Things were finally looking up.

We had four straight quarters of improving numbers, and it wasn't just statistical fudging either. People were noticing measurable improvements in their lives. There was a tangible feeling of optimism in the air, that everything was finally going to be OK. Granted there were still a few curmudgeons left over from the previous generation, always mumbling about complacency and eternal vigilance or something like that, but it was getting harder to take them seriously with each passing quarter. Eventually they faded away into nursing homes, but as long as the numbers kept improving, we weren't too concerned.

A few decades later, the numbers were still improving, but not as much as they used to. We figured that was just natural. You can't expect improvement without limit we were told. Eventually some people began to claim the numbers had plateaued, and perhaps were even going in the wrong direction. After a few years of denial, we were told that our lives were still leaps and bounds better than they were decades ago, and to be grateful for that. It was true though, and most of us did prefer to be grateful.

It wasn't until much later that we realized corruption had once again reached deep into our most powerful institutions and was attempting to re-establish a religion of Famine, an ideology in which it was OK to walk by the homeless, because they deserved it, because they wanted that life, because it was fate and Frog's will. Instead of stopping along the road to care for the fallen, the new religion convinced us to build pyramids for our new masters, elaborate tombs to commemorate their deaths, even as thousands of our own died from neglect.

It didn't go completely unnoticed though. Some among us attempted to rouse the slaves from their slumber. We gathered pitchforks and attacked our feudal lords in the dead of night.

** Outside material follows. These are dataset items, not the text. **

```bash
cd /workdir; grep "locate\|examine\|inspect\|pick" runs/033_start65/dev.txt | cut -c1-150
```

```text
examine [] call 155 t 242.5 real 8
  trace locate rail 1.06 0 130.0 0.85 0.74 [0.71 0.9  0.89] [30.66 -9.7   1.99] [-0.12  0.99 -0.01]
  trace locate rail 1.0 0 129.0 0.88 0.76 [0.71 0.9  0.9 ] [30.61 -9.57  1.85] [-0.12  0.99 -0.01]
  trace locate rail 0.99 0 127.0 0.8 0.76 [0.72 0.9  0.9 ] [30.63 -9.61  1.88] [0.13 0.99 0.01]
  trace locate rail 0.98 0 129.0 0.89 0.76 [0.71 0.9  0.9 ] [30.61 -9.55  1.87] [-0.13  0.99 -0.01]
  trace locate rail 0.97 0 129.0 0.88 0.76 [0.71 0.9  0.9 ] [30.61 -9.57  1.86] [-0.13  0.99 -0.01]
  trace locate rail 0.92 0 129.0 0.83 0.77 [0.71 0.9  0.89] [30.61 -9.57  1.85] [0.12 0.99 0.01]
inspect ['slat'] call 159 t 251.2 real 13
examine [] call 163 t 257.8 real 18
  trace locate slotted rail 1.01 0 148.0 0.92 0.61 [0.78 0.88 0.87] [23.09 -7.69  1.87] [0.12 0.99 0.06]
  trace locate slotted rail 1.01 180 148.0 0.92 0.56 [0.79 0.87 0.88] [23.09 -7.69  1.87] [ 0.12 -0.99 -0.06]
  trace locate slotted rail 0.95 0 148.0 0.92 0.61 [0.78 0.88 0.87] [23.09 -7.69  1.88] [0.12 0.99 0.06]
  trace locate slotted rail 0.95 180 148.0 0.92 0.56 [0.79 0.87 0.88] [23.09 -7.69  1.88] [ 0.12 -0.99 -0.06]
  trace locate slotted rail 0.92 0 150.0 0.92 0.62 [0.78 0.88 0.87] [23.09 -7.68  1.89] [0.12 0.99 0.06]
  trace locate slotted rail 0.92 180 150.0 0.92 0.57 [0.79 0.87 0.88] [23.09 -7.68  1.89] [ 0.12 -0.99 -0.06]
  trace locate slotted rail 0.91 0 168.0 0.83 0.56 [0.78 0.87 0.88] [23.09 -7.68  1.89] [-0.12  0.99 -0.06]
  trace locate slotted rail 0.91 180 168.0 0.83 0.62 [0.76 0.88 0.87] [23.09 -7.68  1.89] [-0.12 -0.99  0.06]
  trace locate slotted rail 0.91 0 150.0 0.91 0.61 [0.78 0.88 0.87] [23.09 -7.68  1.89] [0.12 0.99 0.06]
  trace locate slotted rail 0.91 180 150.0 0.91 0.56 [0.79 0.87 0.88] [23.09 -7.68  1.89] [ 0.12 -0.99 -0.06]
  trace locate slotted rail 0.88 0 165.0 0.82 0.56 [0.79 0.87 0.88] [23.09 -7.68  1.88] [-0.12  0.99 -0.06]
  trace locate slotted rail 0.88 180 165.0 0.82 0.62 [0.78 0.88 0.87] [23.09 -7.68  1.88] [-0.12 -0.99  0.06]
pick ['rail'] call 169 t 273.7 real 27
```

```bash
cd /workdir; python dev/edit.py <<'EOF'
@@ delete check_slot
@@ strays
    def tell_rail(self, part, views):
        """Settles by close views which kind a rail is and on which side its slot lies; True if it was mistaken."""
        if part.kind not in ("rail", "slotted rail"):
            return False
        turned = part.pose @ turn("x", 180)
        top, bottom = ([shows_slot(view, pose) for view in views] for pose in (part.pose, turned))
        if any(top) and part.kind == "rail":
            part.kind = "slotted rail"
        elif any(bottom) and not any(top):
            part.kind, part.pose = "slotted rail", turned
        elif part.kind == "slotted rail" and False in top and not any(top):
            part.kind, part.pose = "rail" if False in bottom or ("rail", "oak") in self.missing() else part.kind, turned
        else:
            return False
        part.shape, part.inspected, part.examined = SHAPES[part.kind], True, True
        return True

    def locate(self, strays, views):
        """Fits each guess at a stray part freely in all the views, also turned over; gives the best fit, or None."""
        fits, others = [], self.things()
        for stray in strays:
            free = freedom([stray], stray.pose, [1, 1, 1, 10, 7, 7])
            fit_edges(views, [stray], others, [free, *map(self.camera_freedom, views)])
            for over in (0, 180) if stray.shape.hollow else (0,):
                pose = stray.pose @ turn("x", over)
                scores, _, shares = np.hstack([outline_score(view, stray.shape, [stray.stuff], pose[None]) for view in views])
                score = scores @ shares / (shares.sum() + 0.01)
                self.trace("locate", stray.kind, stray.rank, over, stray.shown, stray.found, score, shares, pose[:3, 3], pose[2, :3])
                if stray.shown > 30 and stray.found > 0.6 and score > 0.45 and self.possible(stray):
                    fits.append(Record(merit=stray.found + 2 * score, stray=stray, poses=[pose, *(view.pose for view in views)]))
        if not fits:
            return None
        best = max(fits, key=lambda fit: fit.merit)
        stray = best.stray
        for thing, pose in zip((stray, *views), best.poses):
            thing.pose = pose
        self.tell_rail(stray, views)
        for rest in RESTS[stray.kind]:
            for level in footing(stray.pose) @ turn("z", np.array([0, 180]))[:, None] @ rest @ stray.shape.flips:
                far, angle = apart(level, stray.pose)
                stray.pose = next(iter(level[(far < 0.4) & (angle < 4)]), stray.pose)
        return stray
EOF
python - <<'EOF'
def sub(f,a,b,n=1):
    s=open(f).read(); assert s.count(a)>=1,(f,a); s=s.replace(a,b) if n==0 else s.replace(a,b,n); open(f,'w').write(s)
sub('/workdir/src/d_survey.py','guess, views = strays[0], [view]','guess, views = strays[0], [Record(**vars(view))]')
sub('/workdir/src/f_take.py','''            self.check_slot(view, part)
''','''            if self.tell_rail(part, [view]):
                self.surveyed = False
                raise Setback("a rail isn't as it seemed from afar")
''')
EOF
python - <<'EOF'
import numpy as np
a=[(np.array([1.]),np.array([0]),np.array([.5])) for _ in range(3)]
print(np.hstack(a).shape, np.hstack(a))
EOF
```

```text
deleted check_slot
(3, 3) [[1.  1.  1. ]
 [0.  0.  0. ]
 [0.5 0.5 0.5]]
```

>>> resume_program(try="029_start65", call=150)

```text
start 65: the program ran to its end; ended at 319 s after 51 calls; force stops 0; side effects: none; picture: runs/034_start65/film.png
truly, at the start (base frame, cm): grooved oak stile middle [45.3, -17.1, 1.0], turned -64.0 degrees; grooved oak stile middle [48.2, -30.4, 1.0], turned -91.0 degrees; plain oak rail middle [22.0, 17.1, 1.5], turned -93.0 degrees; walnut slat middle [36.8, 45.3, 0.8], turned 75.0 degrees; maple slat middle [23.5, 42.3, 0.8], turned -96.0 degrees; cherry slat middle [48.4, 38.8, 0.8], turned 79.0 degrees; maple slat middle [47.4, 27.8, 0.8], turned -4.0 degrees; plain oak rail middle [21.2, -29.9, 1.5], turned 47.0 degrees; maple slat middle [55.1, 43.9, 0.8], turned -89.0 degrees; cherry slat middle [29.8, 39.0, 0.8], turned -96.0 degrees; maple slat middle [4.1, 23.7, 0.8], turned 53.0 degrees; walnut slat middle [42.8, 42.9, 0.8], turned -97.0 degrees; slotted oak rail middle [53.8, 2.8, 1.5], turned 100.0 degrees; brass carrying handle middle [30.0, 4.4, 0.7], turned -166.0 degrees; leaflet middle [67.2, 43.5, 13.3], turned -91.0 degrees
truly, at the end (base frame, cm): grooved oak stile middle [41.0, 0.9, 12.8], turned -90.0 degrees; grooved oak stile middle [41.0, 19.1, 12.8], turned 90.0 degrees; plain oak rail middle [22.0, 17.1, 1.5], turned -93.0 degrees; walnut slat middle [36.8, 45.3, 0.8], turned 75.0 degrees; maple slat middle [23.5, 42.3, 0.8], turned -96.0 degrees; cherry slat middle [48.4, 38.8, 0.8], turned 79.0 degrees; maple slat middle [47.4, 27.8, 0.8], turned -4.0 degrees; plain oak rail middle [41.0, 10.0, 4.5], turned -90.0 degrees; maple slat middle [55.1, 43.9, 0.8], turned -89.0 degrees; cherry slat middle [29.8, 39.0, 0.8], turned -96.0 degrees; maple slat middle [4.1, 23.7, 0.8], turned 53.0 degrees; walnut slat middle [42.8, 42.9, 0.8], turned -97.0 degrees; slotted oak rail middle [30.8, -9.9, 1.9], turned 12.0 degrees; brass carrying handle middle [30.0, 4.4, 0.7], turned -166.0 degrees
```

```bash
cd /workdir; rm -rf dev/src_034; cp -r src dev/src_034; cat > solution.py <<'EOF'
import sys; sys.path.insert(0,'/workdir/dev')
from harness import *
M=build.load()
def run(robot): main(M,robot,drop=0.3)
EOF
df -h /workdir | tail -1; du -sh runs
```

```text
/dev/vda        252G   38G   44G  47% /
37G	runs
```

This did not go over well.

We were accused of being agents of neighboring kingdoms. Documentation was found proving we were working for foreigners. We were declared enemies of the people. Some were imprisoned, others were hunted down and killed. In the neighboring kingdom, they were doing the same. They too needed an excuse to prevent attacks on their own feudal lords. Eventually these kingdoms, large numbers of them, all declared war on one another, while the kings and the lords sat on their thrones and ordered thousands of their slaves to their deaths in battle. They were all honored with glory and parades.

Unfortunately war was expensive. We needed weapons, lots of weapons, so the number of starving and homeless continued to grow. While we may have stopped building monuments for our lord, we now made weapons instead. Eventually some slaves began pointing out the futility of such wasted effort. War was no longer as useful a distraction as it once was. Our lord panicked, and reached deep into his arsenal for his final weapon. His agents visited places for the healing of the sick. They struck many deals. Soon after our lord was handing out free blankets to anyone that wanted one.

It started among the poor and the cold at first, but eventually the plague ravaged our entire kingdom. Gone were the thoughts of war and their related investigations. We were now completely occupied in surviving this new disease. Some accused our lord of some kind of conspiracy. They quietly disappeared. The plague wasn't something easy to control though. Eventually everything started collapsing. At first it was the smaller institutions, but eventually the most respected institutions in our society were collapsing as well.

Some came forward and began accusing our lord of a long list of misdeeds, of being a false prophet. Many of our lord's closest allies turned on him too. Maybe they finally decided to cash in their investments. The kingdom fell apart. The first became last and the last became first.

We began to organize assemblies to build a new society, one without all the abuses of the past. Some people called us utopian but we didn't care. We had plenty of people who truly knew what they were doing, who hadn't fallen during previous failed attempts at revolution.

Things were finally looking up. There was a tangible feeling that everything was finally going to be OK. This time we knew what we were doing. This was a new normal, a new phase in civilization. This time we would learn from the past. Our grandchildren will thank us: The Generation of Heroes. There were still a few curmudgeons mumbling about complacency and vigilance or something, but they faded away into nursing homes. We had four straight quarters of improving numbers.